Computer Enhanced ElectroEncephaloGram:
This test measures the electrical activity of the brain which is then interpreted by a computer to be shown as an image. A series of these tests of over time can show the shunted areas of my brain and their growth.
These pictures are from the internet, it's not my brain, and the readouts they use to show me where slightly different in format.
Magnetic Resonance Imaging:
While the CEEEG looks at electrical impulses, the MRI looks at the physical structure of my brain. While it was said to me specifically, I suspect this test is for early detection of any potential tumors or anomalies brought on by the experimental medicines. Also, I know that MS causes very distinct detectible physical changes in the brain, perhaps CDS does as well. Again, the picture below is not my brain, just an example of what an MRI readout looks like (according to the net, I've never gotten to see one of my MRIs displayed.
Note: Some time after I wrote the above I did get to see the 'films' of one of my MRIs. It did look a lot like the example below except there were 5 pages, showing 180 cross sections. What I remember most is that there were a lot of small, and a couple not so small, completely black areas. When I run across a memory I can no longer access, I picture - a refer - to it as being in one of the black holes.
Positron emission tomography:
Positron emission tomography (PET) is a nuclear medicine imaging technique which produces a three-dimensional image or picture of functional processes in the body. The system detects pairs of gamma rays emitted indirectly by a positron-emitting radionuclide (tracer), which is introduced into the body on a biologically active molecule. Images of tracer concentration in 3-dimensional space within the body are then reconstructed by computer analysis. In modern scanners, this reconstruction is often accomplished with the aid of a CT X-ray scan performed on the patient during the same session, in the same machine.
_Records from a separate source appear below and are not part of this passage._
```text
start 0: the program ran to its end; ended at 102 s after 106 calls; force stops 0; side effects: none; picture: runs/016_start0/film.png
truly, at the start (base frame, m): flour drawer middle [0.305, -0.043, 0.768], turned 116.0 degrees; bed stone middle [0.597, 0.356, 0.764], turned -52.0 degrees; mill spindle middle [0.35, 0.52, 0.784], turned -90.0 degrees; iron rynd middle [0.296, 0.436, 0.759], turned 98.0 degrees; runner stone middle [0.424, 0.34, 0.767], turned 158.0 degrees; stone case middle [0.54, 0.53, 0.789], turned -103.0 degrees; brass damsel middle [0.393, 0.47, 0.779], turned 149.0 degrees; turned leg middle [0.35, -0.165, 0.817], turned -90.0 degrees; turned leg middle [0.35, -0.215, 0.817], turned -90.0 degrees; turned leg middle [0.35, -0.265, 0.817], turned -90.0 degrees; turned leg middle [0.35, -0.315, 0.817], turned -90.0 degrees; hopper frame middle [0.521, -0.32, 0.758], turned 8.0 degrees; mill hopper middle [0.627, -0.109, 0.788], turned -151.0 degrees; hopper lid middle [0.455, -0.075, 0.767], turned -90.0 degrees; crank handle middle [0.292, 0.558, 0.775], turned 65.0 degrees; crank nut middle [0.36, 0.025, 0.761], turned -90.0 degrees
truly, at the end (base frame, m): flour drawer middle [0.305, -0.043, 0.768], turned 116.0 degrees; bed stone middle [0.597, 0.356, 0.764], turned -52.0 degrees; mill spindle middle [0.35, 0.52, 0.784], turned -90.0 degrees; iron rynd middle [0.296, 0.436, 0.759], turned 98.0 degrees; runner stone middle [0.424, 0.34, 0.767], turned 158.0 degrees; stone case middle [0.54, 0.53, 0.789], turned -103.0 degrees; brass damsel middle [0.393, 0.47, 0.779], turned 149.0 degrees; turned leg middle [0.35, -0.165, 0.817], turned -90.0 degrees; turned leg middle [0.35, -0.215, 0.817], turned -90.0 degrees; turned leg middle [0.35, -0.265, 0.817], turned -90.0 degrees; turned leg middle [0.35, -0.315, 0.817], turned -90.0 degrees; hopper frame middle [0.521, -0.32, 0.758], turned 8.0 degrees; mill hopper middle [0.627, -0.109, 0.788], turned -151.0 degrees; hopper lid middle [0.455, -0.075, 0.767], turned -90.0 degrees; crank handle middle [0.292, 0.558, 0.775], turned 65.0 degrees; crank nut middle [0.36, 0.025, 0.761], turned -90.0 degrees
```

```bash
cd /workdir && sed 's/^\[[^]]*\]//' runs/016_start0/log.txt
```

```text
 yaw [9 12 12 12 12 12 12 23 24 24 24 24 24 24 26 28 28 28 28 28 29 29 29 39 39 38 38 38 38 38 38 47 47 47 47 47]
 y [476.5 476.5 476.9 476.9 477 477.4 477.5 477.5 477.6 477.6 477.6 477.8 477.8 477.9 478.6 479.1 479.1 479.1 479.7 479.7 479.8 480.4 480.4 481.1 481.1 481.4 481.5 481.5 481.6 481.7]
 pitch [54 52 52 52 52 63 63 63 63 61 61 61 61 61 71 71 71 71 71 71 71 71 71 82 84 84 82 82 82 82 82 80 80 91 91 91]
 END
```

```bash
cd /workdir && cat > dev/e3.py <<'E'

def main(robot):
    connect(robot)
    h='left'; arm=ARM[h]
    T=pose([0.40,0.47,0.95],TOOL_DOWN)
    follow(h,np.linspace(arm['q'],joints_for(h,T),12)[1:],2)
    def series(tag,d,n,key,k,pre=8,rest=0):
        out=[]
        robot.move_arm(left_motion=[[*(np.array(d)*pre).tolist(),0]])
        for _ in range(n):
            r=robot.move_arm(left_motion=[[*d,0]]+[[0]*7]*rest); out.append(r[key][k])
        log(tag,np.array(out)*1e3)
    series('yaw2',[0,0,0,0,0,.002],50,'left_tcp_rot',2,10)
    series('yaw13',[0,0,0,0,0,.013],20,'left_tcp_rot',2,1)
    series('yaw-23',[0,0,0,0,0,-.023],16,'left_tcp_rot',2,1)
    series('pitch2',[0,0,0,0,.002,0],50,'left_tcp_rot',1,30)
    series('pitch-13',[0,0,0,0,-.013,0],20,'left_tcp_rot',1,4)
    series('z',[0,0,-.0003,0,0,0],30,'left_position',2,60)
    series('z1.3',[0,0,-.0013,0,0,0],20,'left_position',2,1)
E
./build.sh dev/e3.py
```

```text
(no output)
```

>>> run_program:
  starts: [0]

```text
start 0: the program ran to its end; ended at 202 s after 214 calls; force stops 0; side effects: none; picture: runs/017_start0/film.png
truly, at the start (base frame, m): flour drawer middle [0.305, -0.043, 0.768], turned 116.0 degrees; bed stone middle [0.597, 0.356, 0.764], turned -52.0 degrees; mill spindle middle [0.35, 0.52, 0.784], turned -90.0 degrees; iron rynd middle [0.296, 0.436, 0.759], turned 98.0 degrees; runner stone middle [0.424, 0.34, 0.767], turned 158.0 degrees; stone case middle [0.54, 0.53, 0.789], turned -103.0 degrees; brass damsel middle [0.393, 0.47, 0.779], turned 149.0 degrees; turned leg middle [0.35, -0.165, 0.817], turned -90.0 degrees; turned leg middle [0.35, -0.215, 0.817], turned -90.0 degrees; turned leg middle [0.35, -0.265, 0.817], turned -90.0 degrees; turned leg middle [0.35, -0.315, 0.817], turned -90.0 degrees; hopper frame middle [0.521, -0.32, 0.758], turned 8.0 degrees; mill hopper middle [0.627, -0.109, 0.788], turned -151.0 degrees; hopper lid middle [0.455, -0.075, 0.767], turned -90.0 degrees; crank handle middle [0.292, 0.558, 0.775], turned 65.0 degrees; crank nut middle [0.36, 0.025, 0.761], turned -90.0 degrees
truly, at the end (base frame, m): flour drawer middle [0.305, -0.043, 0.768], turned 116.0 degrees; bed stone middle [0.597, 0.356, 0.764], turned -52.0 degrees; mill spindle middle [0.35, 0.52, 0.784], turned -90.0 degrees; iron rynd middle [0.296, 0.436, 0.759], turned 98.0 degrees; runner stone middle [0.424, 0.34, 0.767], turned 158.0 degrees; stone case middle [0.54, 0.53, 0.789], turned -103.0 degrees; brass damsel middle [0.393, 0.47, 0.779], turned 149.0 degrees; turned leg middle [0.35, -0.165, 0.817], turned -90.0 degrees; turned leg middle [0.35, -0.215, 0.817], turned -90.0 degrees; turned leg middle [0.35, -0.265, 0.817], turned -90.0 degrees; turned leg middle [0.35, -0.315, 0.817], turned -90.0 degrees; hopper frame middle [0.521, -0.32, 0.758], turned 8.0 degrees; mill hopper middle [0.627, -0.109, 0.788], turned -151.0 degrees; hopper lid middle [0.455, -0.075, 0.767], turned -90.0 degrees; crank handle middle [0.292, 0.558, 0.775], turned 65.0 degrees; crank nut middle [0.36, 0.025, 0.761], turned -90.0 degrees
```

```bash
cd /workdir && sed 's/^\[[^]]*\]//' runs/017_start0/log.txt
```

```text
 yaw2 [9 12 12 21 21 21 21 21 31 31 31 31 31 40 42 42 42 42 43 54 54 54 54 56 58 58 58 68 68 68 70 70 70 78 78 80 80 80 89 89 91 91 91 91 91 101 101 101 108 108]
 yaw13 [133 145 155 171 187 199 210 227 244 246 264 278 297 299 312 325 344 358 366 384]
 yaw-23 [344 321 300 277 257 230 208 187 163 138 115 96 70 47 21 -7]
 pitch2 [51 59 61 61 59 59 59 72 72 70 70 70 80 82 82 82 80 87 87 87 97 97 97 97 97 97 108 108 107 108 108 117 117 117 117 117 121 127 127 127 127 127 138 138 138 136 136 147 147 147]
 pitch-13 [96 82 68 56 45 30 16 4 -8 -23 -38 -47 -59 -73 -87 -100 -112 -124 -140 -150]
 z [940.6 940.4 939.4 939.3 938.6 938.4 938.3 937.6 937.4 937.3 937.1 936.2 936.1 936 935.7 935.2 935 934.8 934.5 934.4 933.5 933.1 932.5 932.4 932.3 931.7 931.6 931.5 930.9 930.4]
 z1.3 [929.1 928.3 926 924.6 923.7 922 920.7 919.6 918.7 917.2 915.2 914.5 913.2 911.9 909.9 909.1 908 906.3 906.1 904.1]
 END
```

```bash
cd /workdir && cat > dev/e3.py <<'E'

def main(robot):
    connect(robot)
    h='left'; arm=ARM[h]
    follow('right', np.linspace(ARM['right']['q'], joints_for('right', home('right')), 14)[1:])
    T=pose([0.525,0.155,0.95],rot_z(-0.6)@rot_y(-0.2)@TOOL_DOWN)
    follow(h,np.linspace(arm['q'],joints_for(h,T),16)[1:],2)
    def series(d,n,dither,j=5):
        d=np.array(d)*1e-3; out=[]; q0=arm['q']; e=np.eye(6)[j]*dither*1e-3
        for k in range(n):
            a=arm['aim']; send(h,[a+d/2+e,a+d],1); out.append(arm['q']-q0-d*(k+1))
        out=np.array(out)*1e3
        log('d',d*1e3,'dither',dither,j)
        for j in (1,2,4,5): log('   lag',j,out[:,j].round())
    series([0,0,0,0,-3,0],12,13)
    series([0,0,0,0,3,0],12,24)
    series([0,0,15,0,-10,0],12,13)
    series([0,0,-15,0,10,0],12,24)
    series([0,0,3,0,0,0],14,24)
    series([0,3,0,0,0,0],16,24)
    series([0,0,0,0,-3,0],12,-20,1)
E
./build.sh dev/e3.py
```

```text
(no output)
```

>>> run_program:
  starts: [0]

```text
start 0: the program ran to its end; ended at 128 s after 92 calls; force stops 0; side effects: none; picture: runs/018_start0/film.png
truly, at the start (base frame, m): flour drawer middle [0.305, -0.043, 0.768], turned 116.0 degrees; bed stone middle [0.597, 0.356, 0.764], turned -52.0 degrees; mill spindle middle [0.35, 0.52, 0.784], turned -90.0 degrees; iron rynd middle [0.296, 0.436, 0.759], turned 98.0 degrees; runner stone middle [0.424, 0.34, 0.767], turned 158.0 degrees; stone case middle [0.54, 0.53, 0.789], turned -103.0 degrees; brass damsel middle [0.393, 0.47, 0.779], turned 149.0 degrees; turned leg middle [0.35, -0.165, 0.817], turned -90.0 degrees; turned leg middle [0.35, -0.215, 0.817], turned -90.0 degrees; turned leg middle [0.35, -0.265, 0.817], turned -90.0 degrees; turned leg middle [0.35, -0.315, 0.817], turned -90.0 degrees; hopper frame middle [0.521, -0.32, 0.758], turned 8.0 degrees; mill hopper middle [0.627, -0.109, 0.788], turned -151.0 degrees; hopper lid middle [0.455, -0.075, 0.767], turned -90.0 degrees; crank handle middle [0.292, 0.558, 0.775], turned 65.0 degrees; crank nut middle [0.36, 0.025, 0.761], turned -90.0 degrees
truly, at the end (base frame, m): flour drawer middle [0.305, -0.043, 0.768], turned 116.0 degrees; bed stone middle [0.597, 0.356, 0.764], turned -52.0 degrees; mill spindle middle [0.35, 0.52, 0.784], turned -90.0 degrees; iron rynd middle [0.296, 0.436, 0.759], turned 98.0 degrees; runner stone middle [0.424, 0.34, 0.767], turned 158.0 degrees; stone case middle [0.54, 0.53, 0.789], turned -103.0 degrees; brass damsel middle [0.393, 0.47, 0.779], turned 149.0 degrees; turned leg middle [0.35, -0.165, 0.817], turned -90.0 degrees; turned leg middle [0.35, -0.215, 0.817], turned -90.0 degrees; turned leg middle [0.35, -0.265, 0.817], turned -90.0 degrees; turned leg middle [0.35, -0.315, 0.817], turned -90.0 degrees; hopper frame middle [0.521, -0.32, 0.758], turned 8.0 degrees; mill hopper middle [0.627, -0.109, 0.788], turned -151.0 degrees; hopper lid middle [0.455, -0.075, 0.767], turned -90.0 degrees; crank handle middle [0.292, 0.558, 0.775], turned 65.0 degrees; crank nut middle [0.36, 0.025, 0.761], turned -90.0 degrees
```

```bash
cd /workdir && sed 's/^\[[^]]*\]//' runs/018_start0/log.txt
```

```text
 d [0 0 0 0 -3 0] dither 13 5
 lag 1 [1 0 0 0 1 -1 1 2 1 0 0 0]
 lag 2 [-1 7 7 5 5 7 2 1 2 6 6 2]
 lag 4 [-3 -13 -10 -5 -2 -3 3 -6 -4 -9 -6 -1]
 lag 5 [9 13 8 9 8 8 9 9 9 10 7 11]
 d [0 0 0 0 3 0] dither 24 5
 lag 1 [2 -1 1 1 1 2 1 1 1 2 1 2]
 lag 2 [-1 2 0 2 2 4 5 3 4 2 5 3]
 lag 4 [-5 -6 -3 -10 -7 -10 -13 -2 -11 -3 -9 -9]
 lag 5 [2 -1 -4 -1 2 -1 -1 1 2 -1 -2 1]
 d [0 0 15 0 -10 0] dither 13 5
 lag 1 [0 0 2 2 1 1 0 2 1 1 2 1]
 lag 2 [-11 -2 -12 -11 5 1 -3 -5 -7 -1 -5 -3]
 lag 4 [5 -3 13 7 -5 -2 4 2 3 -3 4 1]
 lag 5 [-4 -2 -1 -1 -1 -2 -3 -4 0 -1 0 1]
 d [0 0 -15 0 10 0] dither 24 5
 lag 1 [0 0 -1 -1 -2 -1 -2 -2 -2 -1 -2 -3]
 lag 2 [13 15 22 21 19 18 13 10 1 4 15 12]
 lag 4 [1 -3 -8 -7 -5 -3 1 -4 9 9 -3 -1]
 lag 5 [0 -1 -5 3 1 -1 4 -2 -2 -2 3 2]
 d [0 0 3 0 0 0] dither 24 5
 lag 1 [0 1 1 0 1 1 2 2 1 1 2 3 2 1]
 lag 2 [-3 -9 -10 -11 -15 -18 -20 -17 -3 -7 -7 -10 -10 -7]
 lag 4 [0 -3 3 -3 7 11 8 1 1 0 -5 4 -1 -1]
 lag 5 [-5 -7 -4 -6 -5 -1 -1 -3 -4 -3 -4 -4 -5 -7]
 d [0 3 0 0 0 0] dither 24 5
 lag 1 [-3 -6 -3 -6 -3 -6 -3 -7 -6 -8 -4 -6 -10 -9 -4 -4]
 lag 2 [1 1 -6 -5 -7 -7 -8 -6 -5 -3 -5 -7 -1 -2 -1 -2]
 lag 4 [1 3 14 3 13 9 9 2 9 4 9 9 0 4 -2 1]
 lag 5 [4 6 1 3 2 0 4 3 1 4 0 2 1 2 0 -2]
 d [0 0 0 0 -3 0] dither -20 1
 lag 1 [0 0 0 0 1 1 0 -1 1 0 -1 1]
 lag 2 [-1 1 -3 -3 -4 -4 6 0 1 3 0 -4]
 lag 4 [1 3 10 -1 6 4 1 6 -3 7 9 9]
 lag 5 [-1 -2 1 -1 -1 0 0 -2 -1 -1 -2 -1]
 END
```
If the biologically active molecule chosen for PET is FDG, an analogue of glucose, the concentrations of tracer imaged then give tissue metabolic activity, in terms of regional glucose uptake. Although use of this tracer results in the most common type of PET scan, other tracer molecules are used in PET to image the tissue concentration of many other types of molecules of interest.
Neurology: PET neuroimaging is based on an assumption that areas of high radioactivity are associated with brain activity. What is actually measured indirectly is the flow of blood to different parts of the brain, which is generally believed to be correlated, and has been measured using the tracer oxygen-15. However, because of its 2-minute half-life O-15 must be piped directly from a medical cyclotron for such uses, and this is difficult. In practice, since the brain is normally a rapid user of glucose, and since brain pathologies such as Alzheimer's disease greatly decrease brain metabolism of both glucose and oxygen in tandem, standard FDG-PET of the brain, which measures regional glucose use, may also be successfully used to differentiate Alzheimer's disease from other dementing processes, and also to make early diagnosis of Alzheimer's disease. The advantage of FDG-PET for these uses is its much wider availability. PET imaging with FDG can also be used for localization of seizure focus: A seizure focus will appear as hypometabolic during an interictal scan. Several radiotracers (i.e. radioligands) have been developed for PET that are ligands for specific neuroreceptor subtypes such as [11C] raclopride and [18F] fallypride for dopamine D2/D3 receptors, [11C]McN 5652 and [11C]DASB for serotonin transporters, or enzyme substrates (e.g. 6-FDOPA for the AADC enzyme). These agents permit the visualization of neuroreceptor pools in the context of a plurality of neuropsychiatric and neurologic illnesses.